Is the Idea of Building New Cities or Towns Worth the Impact?

Yesterday I happened upon an interesting and disheartening thread about someone who went to an event in downtown St. Louis with her daughter. She was surprised to find how vacate and decrepit the area was (which isn’t the case across all of downtown, but certainly in some parts).

St. Louis has a number of different “downtown” areas, each feeling more and more like the suburbs the further west from the Arch (I like and work in one such area called the Central West End). There are many areas of St. Louis filled with beautiful old brick houses and magnificent stone buildings that have long since fallen into disrepair. Offices, businesses, and people have moved away from downtown in lieu of shiny new places with the hope of prosperity.

This is a multifaceted issue, though I should say that I don’t think any specific area is more deserving to thrive than any other area. Not every area can thrive.
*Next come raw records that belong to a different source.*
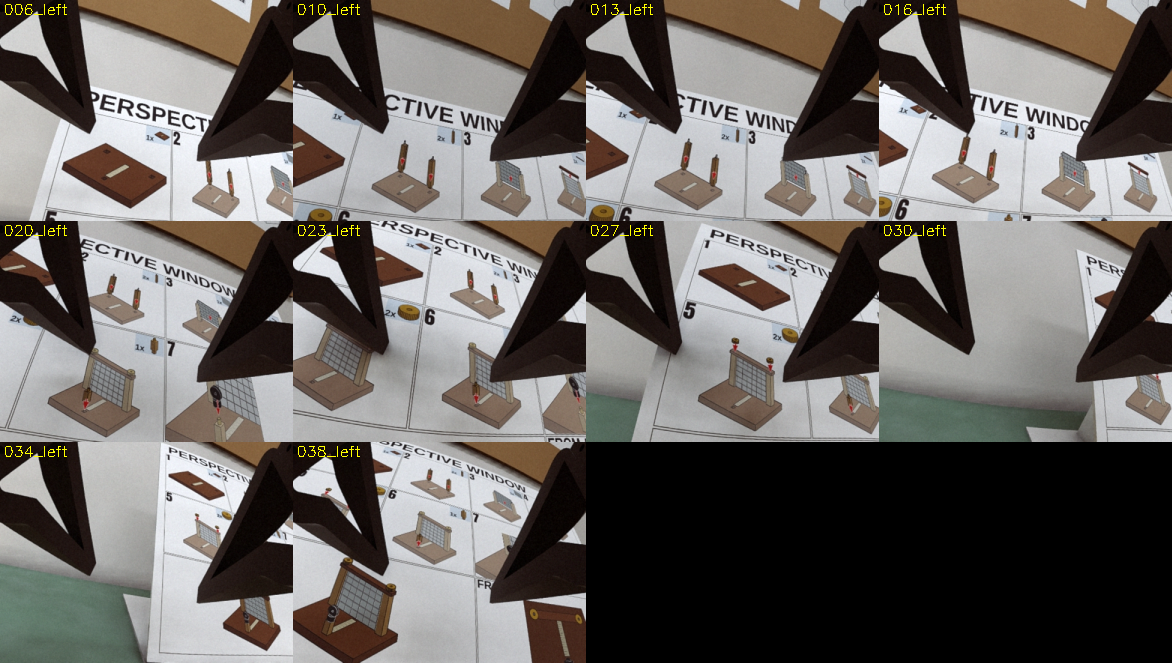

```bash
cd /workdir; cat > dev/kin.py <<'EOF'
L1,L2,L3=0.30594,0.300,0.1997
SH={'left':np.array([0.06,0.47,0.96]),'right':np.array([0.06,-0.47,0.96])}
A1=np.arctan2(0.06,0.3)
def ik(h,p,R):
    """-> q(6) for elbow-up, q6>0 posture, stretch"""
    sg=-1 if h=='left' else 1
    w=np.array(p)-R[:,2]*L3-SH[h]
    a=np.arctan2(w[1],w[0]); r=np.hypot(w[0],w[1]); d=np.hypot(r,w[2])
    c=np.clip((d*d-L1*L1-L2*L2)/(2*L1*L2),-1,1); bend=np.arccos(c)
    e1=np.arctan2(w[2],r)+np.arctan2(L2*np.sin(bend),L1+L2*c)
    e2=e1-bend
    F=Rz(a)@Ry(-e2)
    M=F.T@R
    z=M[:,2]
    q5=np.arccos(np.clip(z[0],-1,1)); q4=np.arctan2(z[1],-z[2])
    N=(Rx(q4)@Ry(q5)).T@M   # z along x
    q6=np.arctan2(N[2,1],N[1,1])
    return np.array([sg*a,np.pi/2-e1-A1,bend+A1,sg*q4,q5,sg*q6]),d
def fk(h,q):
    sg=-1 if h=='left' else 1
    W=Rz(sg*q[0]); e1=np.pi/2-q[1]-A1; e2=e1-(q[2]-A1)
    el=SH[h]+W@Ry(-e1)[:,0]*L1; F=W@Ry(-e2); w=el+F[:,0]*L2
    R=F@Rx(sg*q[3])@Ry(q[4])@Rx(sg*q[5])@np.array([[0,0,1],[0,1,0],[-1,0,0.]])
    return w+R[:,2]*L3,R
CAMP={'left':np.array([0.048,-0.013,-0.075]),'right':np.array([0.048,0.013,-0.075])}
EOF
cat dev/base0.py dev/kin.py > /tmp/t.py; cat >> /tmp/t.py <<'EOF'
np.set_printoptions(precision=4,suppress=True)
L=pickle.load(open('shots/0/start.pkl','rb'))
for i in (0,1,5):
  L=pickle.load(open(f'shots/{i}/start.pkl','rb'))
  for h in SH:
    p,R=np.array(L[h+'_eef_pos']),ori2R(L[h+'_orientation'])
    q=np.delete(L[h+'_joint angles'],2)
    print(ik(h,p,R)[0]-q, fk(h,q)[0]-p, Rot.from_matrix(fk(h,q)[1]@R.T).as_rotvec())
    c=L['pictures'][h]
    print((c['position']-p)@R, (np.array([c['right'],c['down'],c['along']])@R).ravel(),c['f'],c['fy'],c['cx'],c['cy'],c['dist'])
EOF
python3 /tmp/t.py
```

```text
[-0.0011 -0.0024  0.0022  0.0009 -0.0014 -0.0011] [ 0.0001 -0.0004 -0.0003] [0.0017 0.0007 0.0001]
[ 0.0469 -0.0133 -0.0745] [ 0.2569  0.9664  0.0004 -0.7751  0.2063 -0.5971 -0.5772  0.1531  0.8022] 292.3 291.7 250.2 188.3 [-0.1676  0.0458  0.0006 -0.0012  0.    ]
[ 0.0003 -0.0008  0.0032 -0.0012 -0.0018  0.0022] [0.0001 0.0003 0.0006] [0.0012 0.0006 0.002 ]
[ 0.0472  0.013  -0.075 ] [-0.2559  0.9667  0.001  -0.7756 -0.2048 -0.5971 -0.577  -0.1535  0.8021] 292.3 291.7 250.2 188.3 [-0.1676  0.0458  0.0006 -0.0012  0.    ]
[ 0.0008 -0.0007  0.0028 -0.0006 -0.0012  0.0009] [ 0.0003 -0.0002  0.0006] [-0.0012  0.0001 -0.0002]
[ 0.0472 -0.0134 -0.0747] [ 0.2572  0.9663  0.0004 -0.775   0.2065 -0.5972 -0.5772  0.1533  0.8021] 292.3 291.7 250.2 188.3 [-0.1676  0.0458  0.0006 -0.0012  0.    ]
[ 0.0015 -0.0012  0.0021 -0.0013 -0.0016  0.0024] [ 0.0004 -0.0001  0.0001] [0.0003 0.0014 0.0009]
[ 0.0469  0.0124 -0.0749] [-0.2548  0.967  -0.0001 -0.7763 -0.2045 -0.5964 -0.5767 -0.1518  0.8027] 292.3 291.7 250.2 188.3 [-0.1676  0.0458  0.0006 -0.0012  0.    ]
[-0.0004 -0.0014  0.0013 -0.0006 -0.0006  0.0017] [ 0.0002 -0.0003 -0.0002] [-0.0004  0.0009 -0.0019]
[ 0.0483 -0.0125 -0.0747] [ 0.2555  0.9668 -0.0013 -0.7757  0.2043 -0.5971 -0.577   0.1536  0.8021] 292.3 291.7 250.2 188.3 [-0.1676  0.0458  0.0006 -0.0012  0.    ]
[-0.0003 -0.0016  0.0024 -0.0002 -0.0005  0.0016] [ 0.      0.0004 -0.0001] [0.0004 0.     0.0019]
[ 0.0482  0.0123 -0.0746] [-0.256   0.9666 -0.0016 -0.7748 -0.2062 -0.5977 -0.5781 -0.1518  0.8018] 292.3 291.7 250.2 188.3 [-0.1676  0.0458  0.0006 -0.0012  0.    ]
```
That said, the drive to build new structures seems odd to me when there are so many structures that already exist. There’s the financial cost along with the environmental cost (though on both accounts, I’m sure that many buildings constructed today have higher safety and environmental standards than those built 100 years ago).

This came to mind when reading about a new city that a billionaire wants to build. It looks cool, but is that really more effective than investing the proposed $400 billion in cities that already exist?

At the same time, there are examples of new towns that far outshine existing cities in terms of sustainability. After the recent hurricane in Florida, I learned about a solar-powered town in the hurricane’s path called Babcock Ranch. In addition to 700,000 solar panels, the streets in the town were designed prevent house flooding, and power/internet cables are buried to avoid wind damage. Could such a renovation have been applied to an existing town? Maybe. But perhaps sometimes it’s easier to start from scratch than undo and redo something that was built suboptimally the first time.

I’m processing this topic, obviously not taking a hard stance on it. I’d love to hear your thoughts!